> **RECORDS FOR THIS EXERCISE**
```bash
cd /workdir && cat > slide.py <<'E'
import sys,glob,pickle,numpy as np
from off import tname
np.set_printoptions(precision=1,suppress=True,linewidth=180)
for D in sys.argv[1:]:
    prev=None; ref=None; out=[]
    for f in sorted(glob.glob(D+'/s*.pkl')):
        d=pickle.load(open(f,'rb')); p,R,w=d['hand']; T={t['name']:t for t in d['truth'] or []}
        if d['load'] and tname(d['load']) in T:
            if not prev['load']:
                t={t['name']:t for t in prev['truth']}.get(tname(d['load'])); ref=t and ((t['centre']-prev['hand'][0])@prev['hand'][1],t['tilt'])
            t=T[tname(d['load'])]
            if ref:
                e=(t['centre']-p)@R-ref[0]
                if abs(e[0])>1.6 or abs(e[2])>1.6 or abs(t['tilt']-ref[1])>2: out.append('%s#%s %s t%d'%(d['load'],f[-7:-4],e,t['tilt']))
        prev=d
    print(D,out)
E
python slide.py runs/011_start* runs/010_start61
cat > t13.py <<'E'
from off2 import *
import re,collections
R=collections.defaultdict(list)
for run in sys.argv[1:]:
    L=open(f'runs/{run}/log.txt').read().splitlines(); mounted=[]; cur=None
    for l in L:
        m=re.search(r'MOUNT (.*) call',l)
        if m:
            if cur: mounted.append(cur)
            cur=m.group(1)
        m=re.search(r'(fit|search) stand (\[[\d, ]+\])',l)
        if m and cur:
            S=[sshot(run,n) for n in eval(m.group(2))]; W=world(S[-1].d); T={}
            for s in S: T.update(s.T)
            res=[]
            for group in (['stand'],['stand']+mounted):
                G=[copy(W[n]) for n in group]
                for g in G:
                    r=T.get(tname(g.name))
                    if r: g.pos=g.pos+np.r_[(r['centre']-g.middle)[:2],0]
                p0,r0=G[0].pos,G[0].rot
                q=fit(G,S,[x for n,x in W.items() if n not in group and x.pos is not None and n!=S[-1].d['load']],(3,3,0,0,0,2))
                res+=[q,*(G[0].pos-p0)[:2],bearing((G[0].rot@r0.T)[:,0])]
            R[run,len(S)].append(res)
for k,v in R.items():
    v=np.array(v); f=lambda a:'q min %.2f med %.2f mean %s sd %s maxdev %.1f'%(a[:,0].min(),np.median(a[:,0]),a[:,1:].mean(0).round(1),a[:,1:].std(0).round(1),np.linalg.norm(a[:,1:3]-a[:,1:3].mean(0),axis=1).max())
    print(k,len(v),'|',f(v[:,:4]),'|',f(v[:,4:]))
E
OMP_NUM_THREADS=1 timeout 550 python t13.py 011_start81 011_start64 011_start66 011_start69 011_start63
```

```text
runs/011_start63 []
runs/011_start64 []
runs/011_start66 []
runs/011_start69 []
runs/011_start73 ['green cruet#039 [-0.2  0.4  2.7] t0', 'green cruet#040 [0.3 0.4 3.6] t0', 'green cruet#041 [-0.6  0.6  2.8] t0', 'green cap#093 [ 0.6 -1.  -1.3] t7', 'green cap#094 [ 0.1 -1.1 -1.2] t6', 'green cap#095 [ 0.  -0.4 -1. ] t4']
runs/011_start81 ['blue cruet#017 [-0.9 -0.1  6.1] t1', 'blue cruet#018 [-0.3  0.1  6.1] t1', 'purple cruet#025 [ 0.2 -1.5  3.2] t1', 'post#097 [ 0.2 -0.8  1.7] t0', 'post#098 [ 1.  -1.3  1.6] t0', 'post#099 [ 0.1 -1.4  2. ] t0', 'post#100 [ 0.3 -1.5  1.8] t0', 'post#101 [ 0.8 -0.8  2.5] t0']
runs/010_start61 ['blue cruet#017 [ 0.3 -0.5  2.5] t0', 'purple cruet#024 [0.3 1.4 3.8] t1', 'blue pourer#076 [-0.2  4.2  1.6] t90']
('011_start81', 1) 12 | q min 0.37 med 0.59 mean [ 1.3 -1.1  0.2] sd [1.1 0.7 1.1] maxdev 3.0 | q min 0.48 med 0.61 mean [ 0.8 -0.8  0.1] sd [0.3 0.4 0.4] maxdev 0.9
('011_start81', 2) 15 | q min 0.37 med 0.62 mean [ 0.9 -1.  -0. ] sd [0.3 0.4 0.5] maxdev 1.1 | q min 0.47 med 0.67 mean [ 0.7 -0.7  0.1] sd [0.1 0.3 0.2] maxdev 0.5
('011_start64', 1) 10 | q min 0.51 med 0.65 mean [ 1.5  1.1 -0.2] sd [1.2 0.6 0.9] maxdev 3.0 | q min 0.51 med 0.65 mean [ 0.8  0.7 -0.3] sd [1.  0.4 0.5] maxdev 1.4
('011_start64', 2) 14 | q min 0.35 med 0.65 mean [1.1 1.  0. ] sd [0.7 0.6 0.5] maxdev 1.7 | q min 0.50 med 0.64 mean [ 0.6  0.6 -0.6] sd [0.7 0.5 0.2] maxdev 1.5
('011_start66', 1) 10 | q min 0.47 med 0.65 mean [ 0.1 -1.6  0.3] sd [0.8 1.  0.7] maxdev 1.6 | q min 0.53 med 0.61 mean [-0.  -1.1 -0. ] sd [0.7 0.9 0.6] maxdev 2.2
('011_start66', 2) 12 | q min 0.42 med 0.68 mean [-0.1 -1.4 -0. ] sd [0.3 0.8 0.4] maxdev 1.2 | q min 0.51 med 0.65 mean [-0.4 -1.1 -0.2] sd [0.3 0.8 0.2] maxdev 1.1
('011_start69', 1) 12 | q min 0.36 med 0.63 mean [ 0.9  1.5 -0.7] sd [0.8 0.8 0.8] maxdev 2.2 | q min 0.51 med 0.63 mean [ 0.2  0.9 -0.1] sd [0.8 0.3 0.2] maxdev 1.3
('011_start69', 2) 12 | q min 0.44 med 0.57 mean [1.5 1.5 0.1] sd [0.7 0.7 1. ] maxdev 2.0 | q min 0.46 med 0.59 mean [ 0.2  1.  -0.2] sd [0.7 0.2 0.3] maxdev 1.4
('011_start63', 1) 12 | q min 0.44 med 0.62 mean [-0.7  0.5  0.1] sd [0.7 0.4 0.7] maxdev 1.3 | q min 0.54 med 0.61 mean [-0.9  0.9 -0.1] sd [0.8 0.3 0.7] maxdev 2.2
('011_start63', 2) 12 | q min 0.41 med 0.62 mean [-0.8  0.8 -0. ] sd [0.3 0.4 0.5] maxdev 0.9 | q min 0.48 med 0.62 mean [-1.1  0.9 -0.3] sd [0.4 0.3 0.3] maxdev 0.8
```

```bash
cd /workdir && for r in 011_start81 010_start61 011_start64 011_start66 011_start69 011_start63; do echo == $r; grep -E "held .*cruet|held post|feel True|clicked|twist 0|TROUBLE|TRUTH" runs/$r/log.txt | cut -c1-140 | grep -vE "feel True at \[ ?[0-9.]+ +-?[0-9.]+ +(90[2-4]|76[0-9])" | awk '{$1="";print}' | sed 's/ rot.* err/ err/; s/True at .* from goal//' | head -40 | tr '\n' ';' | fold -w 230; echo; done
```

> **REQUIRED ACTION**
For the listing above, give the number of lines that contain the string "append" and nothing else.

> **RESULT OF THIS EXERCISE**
3